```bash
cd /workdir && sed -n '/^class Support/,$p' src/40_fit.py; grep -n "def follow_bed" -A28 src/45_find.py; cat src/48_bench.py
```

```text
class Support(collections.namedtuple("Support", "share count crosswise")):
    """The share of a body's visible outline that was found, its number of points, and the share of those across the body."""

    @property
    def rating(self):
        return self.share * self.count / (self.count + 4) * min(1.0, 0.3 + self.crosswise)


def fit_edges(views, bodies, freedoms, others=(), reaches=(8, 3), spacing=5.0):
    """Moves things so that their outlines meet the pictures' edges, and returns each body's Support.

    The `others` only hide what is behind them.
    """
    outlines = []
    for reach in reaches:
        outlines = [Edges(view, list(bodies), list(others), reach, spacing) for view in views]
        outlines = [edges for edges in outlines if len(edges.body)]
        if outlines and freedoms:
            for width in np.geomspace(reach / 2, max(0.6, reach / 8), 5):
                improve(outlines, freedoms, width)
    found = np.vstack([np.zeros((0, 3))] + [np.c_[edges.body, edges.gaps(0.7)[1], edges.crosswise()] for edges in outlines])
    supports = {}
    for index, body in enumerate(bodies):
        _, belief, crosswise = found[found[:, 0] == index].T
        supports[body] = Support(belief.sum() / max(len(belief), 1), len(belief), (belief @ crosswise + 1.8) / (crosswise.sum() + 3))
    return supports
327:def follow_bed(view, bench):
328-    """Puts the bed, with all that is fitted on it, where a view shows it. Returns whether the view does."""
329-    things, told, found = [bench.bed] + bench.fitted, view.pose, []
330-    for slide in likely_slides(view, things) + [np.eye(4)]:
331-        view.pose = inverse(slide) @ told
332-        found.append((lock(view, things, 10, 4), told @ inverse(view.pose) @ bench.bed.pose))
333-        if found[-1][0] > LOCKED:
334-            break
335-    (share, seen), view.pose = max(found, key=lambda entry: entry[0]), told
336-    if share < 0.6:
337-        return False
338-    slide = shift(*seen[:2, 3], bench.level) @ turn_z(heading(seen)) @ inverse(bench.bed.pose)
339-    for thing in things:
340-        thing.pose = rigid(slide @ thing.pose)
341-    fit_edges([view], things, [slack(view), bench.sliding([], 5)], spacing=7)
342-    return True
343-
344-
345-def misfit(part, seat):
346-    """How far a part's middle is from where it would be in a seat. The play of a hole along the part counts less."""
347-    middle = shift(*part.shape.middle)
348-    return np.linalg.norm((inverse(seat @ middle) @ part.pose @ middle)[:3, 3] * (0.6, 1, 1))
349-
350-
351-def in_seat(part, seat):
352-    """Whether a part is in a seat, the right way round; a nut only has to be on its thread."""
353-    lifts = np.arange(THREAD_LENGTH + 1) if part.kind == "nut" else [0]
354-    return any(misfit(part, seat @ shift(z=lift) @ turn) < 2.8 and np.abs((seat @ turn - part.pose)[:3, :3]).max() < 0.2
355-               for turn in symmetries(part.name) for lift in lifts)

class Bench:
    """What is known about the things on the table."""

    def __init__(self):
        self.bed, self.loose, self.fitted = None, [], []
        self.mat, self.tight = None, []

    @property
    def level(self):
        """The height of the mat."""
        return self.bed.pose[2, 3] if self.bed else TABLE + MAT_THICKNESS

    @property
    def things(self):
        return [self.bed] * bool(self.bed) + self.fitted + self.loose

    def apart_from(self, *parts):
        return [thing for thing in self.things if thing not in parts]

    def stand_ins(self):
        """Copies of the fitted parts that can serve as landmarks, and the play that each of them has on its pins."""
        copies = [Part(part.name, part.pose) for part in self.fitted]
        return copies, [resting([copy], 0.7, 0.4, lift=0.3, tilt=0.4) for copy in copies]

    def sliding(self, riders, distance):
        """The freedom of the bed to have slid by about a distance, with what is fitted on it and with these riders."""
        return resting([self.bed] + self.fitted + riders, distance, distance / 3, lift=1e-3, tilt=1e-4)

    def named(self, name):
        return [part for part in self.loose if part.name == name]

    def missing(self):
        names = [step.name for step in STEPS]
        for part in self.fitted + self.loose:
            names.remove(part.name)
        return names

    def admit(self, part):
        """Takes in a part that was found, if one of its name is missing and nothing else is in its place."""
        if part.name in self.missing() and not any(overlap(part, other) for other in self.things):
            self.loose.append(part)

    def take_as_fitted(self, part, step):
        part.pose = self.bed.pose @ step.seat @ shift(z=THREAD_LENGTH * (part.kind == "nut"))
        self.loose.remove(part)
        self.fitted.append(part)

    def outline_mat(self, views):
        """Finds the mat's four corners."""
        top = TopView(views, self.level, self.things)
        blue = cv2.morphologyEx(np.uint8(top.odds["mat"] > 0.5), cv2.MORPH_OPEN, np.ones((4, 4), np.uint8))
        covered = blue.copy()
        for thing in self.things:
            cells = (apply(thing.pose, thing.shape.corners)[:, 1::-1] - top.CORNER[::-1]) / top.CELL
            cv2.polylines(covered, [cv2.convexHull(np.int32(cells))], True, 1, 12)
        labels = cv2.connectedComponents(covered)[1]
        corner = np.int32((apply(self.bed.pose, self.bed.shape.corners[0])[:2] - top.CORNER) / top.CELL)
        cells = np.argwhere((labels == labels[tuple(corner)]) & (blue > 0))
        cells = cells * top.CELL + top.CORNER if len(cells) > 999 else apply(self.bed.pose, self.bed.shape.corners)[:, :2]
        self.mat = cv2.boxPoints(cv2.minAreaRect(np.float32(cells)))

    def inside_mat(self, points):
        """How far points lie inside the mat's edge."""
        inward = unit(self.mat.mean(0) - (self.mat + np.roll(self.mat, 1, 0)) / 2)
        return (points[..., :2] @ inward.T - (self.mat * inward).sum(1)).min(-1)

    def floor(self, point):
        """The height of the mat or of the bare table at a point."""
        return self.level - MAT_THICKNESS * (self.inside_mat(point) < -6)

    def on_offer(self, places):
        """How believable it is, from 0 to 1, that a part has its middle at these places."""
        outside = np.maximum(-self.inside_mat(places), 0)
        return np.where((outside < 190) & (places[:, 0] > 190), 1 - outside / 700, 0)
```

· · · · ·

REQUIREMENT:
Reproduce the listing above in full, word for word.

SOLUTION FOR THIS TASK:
```bash
cd /workdir && sed -n '/^class Support/,$p' src/40_fit.py; grep -n "def follow_bed" -A28 src/45_find.py; cat src/48_bench.py
```

```text
class Support(collections.namedtuple("Support", "share count crosswise")):
    """The share of a body's visible outline that was found, its number of points, and the share of those across the body."""

    @property
    def rating(self):
        return self.share * self.count / (self.count + 4) * min(1.0, 0.3 + self.crosswise)


def fit_edges(views, bodies, freedoms, others=(), reaches=(8, 3), spacing=5.0):
    """Moves things so that their outlines meet the pictures' edges, and returns each body's Support.

    The `others` only hide what is behind them.
    """
    outlines = []
    for reach in reaches:
        outlines = [Edges(view, list(bodies), list(others), reach, spacing) for view in views]
        outlines = [edges for edges in outlines if len(edges.body)]
        if outlines and freedoms:
            for width in np.geomspace(reach / 2, max(0.6, reach / 8), 5):
                improve(outlines, freedoms, width)
    found = np.vstack([np.zeros((0, 3))] + [np.c_[edges.body, edges.gaps(0.7)[1], edges.crosswise()] for edges in outlines])
    supports = {}
    for index, body in enumerate(bodies):
        _, belief, crosswise = found[found[:, 0] == index].T
        supports[body] = Support(belief.sum() / max(len(belief), 1), len(belief), (belief @ crosswise + 1.8) / (crosswise.sum() + 3))
    return supports
327:def follow_bed(view, bench):
328-    """Puts the bed, with all that is fitted on it, where a view shows it. Returns whether the view does."""
329-    things, told, found = [bench.bed] + bench.fitted, view.pose, []
330-    for slide in likely_slides(view, things) + [np.eye(4)]:
331-        view.pose = inverse(slide) @ told
332-        found.append((lock(view, things, 10, 4), told @ inverse(view.pose) @ bench.bed.pose))
333-        if found[-1][0] > LOCKED:
334-            break
335-    (share, seen), view.pose = max(found, key=lambda entry: entry[0]), told
336-    if share < 0.6:
337-        return False
338-    slide = shift(*seen[:2, 3], bench.level) @ turn_z(heading(seen)) @ inverse(bench.bed.pose)
339-    for thing in things:
340-        thing.pose = rigid(slide @ thing.pose)
341-    fit_edges([view], things, [slack(view), bench.sliding([], 5)], spacing=7)
342-    return True
343-
344-
345-def misfit(part, seat):
346-    """How far a part's middle is from where it would be in a seat. The play of a hole along the part counts less."""
347-    middle = shift(*part.shape.middle)
348-    return np.linalg.norm((inverse(seat @ middle) @ part.pose @ middle)[:3, 3] * (0.6, 1, 1))
349-
350-
351-def in_seat(part, seat):
352-    """Whether a part is in a seat, the right way round; a nut only has to be on its thread."""
353-    lifts = np.arange(THREAD_LENGTH + 1) if part.kind == "nut" else [0]
354-    return any(misfit(part, seat @ shift(z=lift) @ turn) < 2.8 and np.abs((seat @ turn - part.pose)[:3, :3]).max() < 0.2
355-               for turn in symmetries(part.name) for lift in lifts)

class Bench:
    """What is known about the things on the table."""

    def __init__(self):
        self.bed, self.loose, self.fitted = None, [], []
        self.mat, self.tight = None, []

    @property
    def level(self):
        """The height of the mat."""
        return self.bed.pose[2, 3] if self.bed else TABLE + MAT_THICKNESS

    @property
    def things(self):
        return [self.bed] * bool(self.bed) + self.fitted + self.loose

    def apart_from(self, *parts):
        return [thing for thing in self.things if thing not in parts]

    def stand_ins(self):
        """Copies of the fitted parts that can serve as landmarks, and the play that each of them has on its pins."""
        copies = [Part(part.name, part.pose) for part in self.fitted]
        return copies, [resting([copy], 0.7, 0.4, lift=0.3, tilt=0.4) for copy in copies]

    def sliding(self, riders, distance):
        """The freedom of the bed to have slid by about a distance, with what is fitted on it and with these riders."""
        return resting([self.bed] + self.fitted + riders, distance, distance / 3, lift=1e-3, tilt=1e-4)

    def named(self, name):
        return [part for part in self.loose if part.name == name]

    def missing(self):
        names = [step.name for step in STEPS]
        for part in self.fitted + self.loose:
            names.remove(part.name)
        return names

    def admit(self, part):
        """Takes in a part that was found, if one of its name is missing and nothing else is in its place."""
        if part.name in self.missing() and not any(overlap(part, other) for other in self.things):
            self.loose.append(part)

    def take_as_fitted(self, part, step):
        part.pose = self.bed.pose @ step.seat @ shift(z=THREAD_LENGTH * (part.kind == "nut"))
        self.loose.remove(part)
        self.fitted.append(part)

    def outline_mat(self, views):
        """Finds the mat's four corners."""
        top = TopView(views, self.level, self.things)
        blue = cv2.morphologyEx(np.uint8(top.odds["mat"] > 0.5), cv2.MORPH_OPEN, np.ones((4, 4), np.uint8))
        covered = blue.copy()
        for thing in self.things:
            cells = (apply(thing.pose, thing.shape.corners)[:, 1::-1] - top.CORNER[::-1]) / top.CELL
            cv2.polylines(covered, [cv2.convexHull(np.int32(cells))], True, 1, 12)
        labels = cv2.connectedComponents(covered)[1]
        corner = np.int32((apply(self.bed.pose, self.bed.shape.corners[0])[:2] - top.CORNER) / top.CELL)
        cells = np.argwhere((labels == labels[tuple(corner)]) & (blue > 0))
        cells = cells * top.CELL + top.CORNER if len(cells) > 999 else apply(self.bed.pose, self.bed.shape.corners)[:, :2]
        self.mat = cv2.boxPoints(cv2.minAreaRect(np.float32(cells)))

    def inside_mat(self, points):
        """How far points lie inside the mat's edge."""
        inward = unit(self.mat.mean(0) - (self.mat + np.roll(self.mat, 1, 0)) / 2)
        return (points[..., :2] @ inward.T - (self.mat * inward).sum(1)).min(-1)

    def floor(self, point):
        """The height of the mat or of the bare table at a point."""
        return self.level - MAT_THICKNESS * (self.inside_mat(point) < -6)

    def on_offer(self, places):
        """How believable it is, from 0 to 1, that a part has its middle at these places."""
        outside = np.maximum(-self.inside_mat(places), 0)
        return np.where((outside < 190) & (places[:, 0] > 190), 1 - outside / 700, 0)
```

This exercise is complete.